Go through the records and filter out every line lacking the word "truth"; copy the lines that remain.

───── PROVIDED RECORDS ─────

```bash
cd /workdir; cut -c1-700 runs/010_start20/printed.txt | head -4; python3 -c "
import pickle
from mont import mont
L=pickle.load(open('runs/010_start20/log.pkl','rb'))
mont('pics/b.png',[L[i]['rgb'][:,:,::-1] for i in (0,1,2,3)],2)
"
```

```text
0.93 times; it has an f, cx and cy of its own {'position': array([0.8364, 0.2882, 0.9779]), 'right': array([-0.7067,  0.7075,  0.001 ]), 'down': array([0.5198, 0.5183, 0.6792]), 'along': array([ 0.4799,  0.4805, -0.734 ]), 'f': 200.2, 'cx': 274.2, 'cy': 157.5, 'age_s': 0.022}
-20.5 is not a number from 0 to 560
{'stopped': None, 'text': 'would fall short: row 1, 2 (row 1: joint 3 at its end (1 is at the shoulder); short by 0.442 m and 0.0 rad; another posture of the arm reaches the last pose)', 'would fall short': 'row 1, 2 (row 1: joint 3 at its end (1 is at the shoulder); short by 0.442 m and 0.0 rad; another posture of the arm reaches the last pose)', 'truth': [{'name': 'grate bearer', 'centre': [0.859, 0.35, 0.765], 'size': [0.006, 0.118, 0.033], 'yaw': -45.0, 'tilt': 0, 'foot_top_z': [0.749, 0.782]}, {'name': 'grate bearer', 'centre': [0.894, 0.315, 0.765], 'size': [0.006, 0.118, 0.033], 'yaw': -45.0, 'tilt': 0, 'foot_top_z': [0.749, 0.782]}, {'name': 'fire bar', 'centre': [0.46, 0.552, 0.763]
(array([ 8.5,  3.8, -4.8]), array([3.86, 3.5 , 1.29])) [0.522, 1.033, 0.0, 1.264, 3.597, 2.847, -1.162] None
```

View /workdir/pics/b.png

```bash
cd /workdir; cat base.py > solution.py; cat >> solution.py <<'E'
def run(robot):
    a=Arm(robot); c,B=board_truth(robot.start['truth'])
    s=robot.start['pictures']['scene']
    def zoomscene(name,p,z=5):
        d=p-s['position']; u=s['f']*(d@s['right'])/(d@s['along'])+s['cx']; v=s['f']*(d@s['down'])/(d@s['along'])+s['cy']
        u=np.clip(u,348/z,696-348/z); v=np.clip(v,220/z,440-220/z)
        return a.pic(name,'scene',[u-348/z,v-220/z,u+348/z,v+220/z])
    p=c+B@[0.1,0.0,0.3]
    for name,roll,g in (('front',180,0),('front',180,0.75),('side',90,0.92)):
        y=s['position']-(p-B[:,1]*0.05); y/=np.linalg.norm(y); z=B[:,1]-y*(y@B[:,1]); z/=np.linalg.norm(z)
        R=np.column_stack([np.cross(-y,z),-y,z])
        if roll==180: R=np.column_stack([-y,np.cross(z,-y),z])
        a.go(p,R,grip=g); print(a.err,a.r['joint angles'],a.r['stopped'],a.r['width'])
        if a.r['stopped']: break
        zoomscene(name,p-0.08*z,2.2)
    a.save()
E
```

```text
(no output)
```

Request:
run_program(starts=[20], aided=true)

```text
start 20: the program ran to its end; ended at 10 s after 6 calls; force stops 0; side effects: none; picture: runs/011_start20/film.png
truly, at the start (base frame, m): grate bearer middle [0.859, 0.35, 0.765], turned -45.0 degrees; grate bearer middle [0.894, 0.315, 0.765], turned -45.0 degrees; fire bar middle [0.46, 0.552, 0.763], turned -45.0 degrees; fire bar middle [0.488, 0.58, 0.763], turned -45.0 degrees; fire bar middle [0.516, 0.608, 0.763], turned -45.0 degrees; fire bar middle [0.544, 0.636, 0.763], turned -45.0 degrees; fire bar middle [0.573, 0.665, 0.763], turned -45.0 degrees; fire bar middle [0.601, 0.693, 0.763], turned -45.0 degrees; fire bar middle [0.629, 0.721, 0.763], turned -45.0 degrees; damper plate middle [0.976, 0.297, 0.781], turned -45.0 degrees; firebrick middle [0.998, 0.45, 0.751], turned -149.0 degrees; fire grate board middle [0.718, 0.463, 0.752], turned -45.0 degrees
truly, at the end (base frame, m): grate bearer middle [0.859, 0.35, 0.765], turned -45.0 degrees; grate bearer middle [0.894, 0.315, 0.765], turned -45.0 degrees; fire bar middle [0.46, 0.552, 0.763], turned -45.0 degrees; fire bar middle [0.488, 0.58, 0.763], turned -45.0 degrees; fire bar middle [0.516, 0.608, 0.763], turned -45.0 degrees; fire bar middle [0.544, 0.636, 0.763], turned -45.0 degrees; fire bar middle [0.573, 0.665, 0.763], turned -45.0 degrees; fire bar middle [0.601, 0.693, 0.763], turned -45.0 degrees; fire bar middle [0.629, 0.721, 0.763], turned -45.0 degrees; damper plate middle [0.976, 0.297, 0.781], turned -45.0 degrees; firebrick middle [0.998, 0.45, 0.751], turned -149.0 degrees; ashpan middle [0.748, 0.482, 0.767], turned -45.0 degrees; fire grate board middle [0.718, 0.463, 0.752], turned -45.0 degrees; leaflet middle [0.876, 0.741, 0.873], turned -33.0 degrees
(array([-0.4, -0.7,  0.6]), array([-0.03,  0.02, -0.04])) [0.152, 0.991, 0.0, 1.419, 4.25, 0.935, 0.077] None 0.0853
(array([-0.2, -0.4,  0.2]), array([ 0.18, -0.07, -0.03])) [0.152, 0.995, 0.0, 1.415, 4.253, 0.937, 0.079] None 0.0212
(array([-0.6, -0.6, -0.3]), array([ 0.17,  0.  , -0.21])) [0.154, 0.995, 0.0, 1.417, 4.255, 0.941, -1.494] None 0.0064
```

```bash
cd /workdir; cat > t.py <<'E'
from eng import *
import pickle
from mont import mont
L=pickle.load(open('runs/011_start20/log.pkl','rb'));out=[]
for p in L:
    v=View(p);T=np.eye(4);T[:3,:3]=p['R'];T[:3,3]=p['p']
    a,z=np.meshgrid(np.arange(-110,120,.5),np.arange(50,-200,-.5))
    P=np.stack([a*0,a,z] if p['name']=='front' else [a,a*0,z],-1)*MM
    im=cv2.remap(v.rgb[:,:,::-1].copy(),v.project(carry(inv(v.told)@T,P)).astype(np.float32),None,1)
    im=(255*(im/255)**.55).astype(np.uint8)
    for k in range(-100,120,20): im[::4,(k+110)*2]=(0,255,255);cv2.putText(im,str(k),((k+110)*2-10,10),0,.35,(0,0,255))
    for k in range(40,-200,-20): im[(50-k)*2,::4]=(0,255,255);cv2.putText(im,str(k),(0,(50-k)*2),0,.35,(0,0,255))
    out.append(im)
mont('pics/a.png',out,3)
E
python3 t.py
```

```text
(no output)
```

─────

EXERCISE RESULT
{'stopped': None, 'text': 'would fall short: row 1, 2 (row 1: joint 3 at its end (1 is at the shoulder); short by 0.442 m and 0.0 rad; another posture of the arm reaches the last pose)', 'would fall short': 'row 1, 2 (row 1: joint 3 at its end (1 is at the shoulder); short by 0.442 m and 0.0 rad; another posture of the arm reaches the last pose)', 'truth': [{'name': 'grate bearer', 'centre': [0.859, 0.35, 0.765], 'size': [0.006, 0.118, 0.033], 'yaw': -45.0, 'tilt': 0, 'foot_top_z': [0.749, 0.782]}, {'name': 'grate bearer', 'centre': [0.894, 0.315, 0.765], 'size': [0.006, 0.118, 0.033], 'yaw': -45.0, 'tilt': 0, 'foot_top_z': [0.749, 0.782]}, {'name': 'fire bar', 'centre': [0.46, 0.552, 0.763]
    a=Arm(robot); c,B=board_truth(robot.start['truth'])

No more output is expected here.